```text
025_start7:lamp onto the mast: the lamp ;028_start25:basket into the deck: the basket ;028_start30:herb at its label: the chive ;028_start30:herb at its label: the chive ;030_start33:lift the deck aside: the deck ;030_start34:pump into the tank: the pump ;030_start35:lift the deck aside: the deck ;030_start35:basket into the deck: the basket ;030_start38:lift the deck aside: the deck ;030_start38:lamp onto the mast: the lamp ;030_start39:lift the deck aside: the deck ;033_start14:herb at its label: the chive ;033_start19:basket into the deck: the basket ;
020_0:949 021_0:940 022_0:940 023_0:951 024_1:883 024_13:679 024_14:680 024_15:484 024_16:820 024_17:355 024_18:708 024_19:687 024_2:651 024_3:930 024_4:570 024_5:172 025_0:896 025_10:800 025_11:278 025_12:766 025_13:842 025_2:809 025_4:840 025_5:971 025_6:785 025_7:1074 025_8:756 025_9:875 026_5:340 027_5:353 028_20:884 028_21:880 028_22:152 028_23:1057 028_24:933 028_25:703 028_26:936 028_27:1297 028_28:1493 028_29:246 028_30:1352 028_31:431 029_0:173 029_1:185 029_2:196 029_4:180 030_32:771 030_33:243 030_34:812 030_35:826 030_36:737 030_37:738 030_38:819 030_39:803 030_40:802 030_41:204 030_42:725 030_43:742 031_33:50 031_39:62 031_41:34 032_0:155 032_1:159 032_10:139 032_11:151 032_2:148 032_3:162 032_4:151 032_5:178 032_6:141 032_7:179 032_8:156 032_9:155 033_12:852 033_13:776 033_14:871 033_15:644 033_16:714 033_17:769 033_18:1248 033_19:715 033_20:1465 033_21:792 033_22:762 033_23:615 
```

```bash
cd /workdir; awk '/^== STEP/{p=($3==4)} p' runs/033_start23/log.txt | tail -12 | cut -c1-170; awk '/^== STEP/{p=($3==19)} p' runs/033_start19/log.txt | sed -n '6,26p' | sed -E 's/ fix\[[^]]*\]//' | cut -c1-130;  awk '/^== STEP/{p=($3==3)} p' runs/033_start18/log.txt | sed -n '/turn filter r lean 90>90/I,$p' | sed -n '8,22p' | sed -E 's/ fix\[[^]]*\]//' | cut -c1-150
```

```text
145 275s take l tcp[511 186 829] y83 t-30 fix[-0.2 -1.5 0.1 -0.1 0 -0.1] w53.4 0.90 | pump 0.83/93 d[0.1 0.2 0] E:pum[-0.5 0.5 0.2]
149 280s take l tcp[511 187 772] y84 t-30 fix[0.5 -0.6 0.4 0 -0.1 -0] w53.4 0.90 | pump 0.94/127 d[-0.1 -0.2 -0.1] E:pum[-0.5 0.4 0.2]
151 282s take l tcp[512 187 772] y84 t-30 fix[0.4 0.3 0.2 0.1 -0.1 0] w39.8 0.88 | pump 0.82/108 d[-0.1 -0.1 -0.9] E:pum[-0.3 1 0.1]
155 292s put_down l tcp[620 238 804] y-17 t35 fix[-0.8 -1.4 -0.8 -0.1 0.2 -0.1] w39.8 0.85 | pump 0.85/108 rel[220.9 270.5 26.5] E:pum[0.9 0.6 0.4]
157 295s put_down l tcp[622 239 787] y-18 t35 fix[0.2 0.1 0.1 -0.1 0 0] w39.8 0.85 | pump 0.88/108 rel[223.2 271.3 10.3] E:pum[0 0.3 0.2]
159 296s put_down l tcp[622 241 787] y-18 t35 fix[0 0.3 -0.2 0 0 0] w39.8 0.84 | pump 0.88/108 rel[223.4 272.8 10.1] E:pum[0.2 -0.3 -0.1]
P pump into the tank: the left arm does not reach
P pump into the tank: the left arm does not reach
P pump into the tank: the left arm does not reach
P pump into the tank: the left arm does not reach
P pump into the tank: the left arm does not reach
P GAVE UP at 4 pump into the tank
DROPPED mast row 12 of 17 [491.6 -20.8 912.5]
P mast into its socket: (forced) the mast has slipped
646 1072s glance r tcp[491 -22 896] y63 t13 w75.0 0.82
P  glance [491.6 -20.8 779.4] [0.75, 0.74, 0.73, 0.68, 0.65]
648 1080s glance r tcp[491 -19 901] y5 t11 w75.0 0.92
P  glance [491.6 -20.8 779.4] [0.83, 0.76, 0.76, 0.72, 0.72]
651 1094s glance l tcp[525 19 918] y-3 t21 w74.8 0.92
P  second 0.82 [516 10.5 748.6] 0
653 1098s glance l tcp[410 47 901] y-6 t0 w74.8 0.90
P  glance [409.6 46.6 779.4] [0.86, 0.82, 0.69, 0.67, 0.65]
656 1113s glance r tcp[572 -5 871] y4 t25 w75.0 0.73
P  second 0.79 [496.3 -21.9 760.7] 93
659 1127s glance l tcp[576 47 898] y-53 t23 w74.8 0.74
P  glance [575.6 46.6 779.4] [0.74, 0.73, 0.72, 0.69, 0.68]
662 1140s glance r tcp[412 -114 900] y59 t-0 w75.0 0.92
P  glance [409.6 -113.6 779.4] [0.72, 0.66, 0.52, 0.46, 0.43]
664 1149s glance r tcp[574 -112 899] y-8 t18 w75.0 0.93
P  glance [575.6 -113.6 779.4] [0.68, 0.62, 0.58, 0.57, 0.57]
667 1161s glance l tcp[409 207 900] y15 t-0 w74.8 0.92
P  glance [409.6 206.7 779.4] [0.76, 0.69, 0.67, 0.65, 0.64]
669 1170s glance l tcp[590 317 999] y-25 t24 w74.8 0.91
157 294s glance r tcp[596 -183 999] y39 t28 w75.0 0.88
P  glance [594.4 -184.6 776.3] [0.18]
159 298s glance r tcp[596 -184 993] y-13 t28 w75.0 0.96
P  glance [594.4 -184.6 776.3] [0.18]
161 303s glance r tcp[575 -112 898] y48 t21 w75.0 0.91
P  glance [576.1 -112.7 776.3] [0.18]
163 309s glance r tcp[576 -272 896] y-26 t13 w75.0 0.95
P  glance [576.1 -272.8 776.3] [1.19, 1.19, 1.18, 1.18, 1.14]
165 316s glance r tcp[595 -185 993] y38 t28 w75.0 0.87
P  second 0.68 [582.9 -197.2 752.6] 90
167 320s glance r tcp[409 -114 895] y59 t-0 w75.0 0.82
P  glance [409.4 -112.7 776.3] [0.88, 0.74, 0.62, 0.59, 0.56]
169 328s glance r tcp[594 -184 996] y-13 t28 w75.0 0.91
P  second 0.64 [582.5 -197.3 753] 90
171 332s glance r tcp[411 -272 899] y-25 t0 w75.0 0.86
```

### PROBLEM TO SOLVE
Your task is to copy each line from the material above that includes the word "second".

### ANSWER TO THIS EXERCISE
P  second 0.82 [516 10.5 748.6] 0
P  second 0.79 [496.3 -21.9 760.7] 93
P  second 0.68 [582.9 -197.2 752.6] 90
P  second 0.64 [582.5 -197.3 753] 90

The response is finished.